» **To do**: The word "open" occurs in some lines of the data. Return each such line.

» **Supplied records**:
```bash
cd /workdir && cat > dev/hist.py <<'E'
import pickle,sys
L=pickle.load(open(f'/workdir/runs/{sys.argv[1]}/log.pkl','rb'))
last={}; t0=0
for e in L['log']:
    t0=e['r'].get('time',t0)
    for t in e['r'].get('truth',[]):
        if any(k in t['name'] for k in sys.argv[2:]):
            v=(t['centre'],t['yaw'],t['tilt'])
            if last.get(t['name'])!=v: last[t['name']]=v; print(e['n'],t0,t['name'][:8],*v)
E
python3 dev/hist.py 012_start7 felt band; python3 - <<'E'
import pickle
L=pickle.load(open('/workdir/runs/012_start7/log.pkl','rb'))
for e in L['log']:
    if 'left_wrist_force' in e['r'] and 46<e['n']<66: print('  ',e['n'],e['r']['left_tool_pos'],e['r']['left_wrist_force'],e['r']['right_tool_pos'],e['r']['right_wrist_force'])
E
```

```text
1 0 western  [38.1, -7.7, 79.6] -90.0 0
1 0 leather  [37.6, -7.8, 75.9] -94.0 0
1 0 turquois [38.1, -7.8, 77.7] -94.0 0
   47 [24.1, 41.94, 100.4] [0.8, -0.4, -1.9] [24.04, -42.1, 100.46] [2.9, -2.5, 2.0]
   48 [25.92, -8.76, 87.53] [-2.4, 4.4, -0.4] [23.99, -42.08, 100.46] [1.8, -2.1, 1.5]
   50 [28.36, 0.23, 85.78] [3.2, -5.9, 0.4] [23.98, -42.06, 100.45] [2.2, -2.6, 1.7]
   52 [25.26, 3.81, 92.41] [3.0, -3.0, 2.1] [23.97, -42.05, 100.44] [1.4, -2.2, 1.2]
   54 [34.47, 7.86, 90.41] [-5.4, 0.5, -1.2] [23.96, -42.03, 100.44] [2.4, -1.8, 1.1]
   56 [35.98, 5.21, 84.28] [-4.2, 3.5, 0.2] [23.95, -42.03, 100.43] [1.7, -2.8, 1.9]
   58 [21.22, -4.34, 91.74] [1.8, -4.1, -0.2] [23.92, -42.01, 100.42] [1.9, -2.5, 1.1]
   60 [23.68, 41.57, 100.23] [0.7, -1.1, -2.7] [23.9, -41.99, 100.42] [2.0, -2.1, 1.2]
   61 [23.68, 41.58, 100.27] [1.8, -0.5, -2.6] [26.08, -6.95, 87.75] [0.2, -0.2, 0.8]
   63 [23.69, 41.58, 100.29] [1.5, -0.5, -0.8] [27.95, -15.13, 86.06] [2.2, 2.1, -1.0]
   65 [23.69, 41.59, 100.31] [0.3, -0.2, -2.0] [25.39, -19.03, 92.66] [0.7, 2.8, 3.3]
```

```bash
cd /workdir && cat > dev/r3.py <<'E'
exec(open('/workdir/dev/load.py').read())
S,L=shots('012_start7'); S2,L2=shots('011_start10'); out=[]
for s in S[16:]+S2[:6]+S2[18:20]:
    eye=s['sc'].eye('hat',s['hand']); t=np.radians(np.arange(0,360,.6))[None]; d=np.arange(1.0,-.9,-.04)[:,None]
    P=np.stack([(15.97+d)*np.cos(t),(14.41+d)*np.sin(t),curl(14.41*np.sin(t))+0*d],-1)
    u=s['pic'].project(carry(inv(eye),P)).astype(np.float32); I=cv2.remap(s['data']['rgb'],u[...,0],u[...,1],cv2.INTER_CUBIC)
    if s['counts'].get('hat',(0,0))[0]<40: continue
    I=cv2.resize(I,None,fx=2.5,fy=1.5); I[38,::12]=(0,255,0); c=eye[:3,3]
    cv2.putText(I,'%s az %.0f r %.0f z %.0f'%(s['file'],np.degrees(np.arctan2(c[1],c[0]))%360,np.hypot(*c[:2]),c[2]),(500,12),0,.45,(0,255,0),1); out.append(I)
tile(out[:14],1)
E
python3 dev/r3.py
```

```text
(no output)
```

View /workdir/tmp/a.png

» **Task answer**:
L=pickle.load(open(f'/workdir/runs/{sys.argv[1]}/log.pkl','rb'))
L=pickle.load(open('/workdir/runs/012_start7/log.pkl','rb'))
exec(open('/workdir/dev/load.py').read())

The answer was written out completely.